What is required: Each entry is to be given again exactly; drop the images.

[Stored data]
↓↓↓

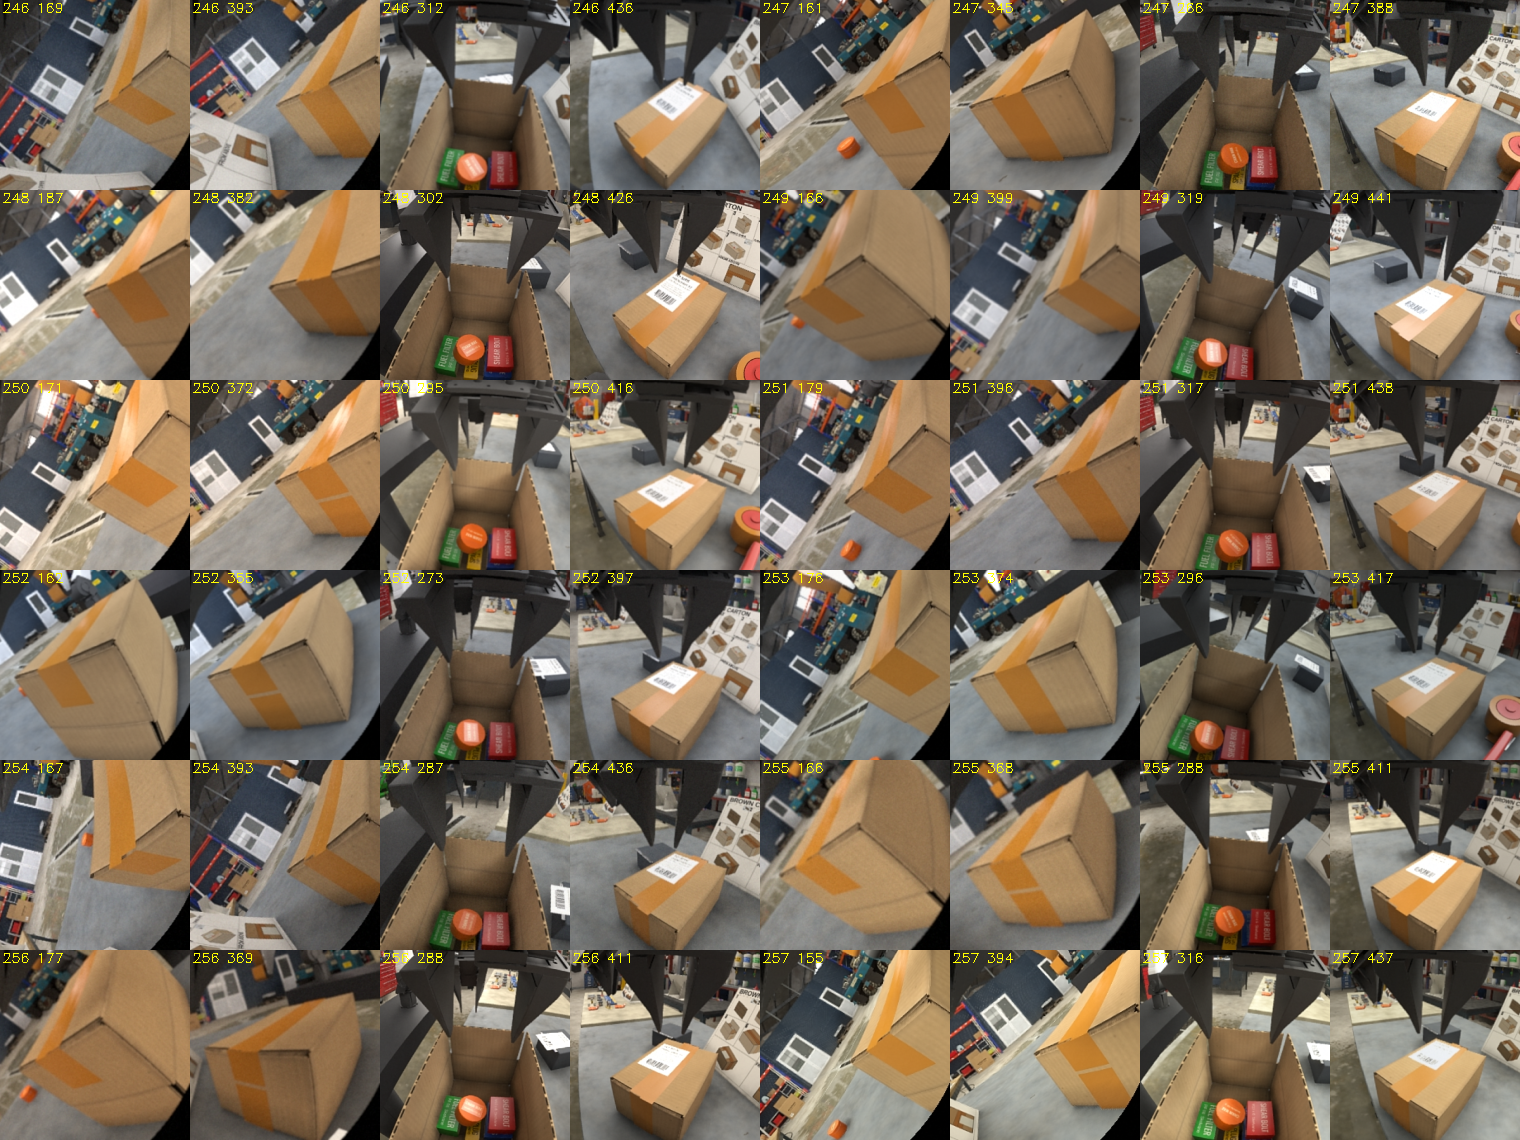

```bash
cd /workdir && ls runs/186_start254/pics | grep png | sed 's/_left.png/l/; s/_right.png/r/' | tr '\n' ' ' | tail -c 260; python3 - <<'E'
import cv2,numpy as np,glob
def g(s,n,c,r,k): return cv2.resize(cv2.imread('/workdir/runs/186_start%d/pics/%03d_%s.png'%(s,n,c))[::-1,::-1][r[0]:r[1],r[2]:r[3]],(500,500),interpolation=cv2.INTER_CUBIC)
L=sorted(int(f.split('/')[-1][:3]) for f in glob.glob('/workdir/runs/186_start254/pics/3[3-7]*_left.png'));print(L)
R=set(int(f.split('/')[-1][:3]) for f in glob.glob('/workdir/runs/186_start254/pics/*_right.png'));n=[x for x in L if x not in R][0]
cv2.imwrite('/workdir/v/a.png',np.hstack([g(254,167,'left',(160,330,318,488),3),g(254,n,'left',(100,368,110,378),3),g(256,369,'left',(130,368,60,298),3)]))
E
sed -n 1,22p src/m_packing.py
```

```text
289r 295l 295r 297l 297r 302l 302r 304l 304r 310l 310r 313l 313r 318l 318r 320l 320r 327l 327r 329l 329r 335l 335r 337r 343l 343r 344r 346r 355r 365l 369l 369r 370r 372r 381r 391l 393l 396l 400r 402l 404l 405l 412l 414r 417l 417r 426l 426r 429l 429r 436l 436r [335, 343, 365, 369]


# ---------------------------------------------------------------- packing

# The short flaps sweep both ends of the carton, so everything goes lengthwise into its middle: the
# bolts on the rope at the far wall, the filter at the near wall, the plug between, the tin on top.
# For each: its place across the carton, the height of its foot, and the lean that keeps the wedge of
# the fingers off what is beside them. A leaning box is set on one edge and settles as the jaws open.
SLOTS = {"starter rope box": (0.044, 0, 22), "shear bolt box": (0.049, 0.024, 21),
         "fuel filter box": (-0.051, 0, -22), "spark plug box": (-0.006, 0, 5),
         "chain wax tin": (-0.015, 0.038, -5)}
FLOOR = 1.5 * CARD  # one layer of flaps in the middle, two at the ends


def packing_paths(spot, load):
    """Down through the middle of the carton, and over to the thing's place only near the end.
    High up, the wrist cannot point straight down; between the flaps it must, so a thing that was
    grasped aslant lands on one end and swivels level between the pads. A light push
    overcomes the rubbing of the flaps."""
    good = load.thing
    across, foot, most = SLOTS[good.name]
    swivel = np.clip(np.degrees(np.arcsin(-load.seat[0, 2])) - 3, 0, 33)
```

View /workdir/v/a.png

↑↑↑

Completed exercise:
```bash
cd /workdir && ls runs/186_start254/pics | grep png | sed 's/_left.png/l/; s/_right.png/r/' | tr '\n' ' ' | tail -c 260; python3 - <<'E'
import cv2,numpy as np,glob
def g(s,n,c,r,k): return cv2.resize(cv2.imread('/workdir/runs/186_start%d/pics/%03d_%s.png'%(s,n,c))[::-1,::-1][r[0]:r[1],r[2]:r[3]],(500,500),interpolation=cv2.INTER_CUBIC)
L=sorted(int(f.split('/')[-1][:3]) for f in glob.glob('/workdir/runs/186_start254/pics/3[3-7]*_left.png'));print(L)
R=set(int(f.split('/')[-1][:3]) for f in glob.glob('/workdir/runs/186_start254/pics/*_right.png'));n=[x for x in L if x not in R][0]
cv2.imwrite('/workdir/v/a.png',np.hstack([g(254,167,'left',(160,330,318,488),3),g(254,n,'left',(100,368,110,378),3),g(256,369,'left',(130,368,60,298),3)]))
E
sed -n 1,22p src/m_packing.py
```

```text
289r 295l 295r 297l 297r 302l 302r 304l 304r 310l 310r 313l 313r 318l 318r 320l 320r 327l 327r 329l 329r 335l 335r 337r 343l 343r 344r 346r 355r 365l 369l 369r 370r 372r 381r 391l 393l 396l 400r 402l 404l 405l 412l 414r 417l 417r 426l 426r 429l 429r 436l 436r [335, 343, 365, 369]


# ---------------------------------------------------------------- packing

# The short flaps sweep both ends of the carton, so everything goes lengthwise into its middle: the
# bolts on the rope at the far wall, the filter at the near wall, the plug between, the tin on top.
# For each: its place across the carton, the height of its foot, and the lean that keeps the wedge of
# the fingers off what is beside them. A leaning box is set on one edge and settles as the jaws open.
SLOTS = {"starter rope box": (0.044, 0, 22), "shear bolt box": (0.049, 0.024, 21),
         "fuel filter box": (-0.051, 0, -22), "spark plug box": (-0.006, 0, 5),
         "chain wax tin": (-0.015, 0.038, -5)}
FLOOR = 1.5 * CARD  # one layer of flaps in the middle, two at the ends


def packing_paths(spot, load):
    """Down through the middle of the carton, and over to the thing's place only near the end.
    High up, the wrist cannot point straight down; between the flaps it must, so a thing that was
    grasped aslant lands on one end and swivels level between the pads. A light push
    overcomes the rubbing of the flaps."""
    good = load.thing
    across, foot, most = SLOTS[good.name]
    swivel = np.clip(np.degrees(np.arcsin(-load.seat[0, 2])) - 3, 0, 33)
```

View /workdir/v/a.png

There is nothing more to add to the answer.